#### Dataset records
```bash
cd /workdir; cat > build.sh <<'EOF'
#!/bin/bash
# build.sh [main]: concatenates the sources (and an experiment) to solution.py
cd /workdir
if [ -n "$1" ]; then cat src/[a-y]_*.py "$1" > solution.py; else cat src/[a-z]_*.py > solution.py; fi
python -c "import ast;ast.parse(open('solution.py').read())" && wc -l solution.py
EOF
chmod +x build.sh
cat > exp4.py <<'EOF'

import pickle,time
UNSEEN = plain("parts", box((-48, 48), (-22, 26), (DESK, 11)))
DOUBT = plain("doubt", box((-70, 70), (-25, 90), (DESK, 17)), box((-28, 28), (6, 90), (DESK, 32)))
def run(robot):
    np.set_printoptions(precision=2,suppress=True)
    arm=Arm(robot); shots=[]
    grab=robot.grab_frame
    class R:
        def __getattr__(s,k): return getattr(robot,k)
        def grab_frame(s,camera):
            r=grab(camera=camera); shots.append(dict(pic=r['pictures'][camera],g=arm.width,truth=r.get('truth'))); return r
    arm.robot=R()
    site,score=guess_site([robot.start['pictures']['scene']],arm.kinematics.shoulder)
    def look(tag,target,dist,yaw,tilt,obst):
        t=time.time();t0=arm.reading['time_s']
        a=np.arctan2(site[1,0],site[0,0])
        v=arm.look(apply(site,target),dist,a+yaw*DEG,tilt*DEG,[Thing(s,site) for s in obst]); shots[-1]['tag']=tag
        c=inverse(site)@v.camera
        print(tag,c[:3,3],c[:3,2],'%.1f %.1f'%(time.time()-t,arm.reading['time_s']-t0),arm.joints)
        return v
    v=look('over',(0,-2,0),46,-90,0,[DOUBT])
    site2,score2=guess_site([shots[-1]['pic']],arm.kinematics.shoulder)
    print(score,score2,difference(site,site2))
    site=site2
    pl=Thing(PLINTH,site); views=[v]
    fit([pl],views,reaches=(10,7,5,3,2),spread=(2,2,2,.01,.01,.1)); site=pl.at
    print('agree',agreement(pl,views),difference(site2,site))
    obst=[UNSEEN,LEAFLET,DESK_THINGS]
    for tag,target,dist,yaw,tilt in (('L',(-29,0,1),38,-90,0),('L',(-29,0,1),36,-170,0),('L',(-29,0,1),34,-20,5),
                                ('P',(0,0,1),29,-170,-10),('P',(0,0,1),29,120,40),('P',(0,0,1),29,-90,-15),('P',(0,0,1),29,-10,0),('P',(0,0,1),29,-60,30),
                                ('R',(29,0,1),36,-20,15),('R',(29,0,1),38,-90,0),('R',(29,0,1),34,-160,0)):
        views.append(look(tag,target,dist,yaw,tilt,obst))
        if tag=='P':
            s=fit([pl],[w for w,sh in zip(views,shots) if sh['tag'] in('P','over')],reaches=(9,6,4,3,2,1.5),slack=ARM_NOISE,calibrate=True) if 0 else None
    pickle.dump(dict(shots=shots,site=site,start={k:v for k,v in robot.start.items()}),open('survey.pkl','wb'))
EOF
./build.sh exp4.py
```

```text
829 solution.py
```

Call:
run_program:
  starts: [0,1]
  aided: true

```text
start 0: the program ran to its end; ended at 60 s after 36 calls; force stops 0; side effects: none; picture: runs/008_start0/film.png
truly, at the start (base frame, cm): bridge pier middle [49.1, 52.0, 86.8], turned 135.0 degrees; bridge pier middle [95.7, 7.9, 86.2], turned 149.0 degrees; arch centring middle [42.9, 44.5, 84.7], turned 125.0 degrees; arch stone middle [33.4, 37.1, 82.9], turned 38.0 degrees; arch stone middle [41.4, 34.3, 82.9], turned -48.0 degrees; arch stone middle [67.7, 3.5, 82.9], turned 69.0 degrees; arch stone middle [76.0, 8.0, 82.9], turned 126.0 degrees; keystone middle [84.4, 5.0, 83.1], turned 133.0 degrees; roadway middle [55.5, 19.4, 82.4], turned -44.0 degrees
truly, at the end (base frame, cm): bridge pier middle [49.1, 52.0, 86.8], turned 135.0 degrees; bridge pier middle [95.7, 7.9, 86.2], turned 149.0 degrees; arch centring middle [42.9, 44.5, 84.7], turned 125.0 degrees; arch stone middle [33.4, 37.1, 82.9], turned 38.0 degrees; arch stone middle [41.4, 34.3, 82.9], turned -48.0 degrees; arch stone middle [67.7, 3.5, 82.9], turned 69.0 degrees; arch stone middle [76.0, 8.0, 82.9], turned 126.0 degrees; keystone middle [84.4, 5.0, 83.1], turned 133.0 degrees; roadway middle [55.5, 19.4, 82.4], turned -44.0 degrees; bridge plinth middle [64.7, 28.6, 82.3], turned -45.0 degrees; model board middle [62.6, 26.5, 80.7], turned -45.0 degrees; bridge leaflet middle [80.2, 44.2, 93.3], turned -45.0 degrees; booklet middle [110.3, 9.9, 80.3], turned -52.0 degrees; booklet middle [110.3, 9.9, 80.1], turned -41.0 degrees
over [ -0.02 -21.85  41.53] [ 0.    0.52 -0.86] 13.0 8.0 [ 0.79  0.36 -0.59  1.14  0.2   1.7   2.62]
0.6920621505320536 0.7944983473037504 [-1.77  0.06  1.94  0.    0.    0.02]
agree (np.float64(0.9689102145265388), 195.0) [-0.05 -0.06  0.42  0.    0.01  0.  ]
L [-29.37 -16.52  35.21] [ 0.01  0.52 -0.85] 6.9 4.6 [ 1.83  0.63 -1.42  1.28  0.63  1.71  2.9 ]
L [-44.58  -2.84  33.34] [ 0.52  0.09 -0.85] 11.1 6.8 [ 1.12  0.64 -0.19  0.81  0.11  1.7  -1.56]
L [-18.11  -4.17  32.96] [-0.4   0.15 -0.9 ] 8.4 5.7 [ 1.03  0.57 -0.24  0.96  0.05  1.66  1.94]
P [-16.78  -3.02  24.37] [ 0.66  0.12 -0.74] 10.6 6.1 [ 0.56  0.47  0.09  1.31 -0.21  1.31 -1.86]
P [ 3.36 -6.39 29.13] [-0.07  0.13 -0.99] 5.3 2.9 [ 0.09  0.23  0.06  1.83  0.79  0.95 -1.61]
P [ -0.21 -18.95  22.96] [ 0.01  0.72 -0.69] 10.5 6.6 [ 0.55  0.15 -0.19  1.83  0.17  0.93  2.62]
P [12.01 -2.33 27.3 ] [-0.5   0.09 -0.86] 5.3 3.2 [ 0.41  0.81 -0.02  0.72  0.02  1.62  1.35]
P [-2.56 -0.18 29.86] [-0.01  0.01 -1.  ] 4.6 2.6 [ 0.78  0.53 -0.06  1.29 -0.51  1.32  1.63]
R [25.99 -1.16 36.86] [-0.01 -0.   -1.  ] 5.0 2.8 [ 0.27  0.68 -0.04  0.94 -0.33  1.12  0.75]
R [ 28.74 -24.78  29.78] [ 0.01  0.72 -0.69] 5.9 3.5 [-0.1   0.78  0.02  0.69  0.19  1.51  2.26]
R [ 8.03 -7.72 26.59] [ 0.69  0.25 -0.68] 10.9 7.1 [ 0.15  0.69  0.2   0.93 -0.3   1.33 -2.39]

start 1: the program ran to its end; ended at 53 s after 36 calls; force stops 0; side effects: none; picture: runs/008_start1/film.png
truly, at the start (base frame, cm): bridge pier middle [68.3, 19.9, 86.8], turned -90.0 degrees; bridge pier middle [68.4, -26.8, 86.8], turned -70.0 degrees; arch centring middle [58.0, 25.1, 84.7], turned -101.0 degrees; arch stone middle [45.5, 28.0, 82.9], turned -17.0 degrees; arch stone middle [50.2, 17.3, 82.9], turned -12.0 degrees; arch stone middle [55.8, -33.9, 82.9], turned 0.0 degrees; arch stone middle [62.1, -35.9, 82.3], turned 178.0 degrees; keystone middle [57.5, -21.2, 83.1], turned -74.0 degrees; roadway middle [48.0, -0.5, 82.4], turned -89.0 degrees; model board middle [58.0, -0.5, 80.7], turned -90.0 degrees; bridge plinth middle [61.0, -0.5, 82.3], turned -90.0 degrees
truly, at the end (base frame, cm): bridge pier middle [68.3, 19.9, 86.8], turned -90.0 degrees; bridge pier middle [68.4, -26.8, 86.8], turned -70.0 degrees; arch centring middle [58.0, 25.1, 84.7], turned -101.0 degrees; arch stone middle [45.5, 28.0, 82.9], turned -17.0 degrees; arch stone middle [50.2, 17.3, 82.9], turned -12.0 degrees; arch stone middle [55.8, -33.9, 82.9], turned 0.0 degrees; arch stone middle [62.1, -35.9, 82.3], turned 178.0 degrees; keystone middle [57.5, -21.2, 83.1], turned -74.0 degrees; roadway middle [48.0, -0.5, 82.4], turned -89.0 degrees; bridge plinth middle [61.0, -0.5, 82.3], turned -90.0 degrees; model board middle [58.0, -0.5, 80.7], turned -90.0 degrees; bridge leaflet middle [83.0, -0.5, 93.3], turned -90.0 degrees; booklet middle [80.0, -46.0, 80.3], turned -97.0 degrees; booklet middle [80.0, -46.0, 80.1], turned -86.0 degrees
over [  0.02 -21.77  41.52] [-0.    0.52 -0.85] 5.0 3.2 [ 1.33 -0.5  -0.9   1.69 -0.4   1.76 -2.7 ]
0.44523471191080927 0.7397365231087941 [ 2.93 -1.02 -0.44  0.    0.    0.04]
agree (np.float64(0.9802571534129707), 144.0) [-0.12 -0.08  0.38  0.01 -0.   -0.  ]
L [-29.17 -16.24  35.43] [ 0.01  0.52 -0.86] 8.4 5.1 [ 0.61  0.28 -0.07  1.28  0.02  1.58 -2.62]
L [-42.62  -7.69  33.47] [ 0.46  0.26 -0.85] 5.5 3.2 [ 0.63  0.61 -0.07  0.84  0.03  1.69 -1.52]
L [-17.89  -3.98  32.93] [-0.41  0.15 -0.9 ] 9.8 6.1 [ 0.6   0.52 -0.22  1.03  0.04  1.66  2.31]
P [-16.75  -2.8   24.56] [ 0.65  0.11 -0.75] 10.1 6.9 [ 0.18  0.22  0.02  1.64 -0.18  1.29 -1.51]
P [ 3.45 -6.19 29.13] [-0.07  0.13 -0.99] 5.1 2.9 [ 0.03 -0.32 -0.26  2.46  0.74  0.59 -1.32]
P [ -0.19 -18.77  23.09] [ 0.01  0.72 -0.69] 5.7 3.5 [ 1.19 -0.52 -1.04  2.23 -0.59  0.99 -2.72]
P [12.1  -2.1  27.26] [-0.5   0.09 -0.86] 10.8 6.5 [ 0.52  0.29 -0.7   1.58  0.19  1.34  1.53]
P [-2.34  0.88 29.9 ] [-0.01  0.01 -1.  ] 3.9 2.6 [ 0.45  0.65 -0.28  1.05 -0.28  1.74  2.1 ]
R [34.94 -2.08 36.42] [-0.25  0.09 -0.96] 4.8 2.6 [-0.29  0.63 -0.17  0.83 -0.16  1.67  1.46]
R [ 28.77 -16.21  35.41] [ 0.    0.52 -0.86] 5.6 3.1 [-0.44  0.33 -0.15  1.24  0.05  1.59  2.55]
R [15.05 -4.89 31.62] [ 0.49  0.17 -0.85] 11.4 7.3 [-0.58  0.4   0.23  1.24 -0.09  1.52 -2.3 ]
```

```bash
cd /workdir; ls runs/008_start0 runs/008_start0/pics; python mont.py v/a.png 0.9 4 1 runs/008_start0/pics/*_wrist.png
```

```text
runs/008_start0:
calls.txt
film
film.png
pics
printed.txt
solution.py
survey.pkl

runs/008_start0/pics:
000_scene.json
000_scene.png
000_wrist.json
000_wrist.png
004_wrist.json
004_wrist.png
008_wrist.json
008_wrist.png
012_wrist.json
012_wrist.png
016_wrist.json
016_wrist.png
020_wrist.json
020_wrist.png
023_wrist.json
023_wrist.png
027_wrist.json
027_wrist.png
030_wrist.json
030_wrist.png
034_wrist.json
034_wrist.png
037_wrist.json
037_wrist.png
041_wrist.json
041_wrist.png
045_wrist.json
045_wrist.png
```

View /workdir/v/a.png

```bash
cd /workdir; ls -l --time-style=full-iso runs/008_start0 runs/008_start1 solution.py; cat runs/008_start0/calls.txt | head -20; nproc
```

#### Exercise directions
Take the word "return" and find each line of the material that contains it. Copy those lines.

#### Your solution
        def __getattr__(s,k): return getattr(robot,k)
            r=grab(camera=camera); shots.append(dict(pic=r['pictures'][camera],g=arm.width,truth=r.get('truth'))); return r
        return v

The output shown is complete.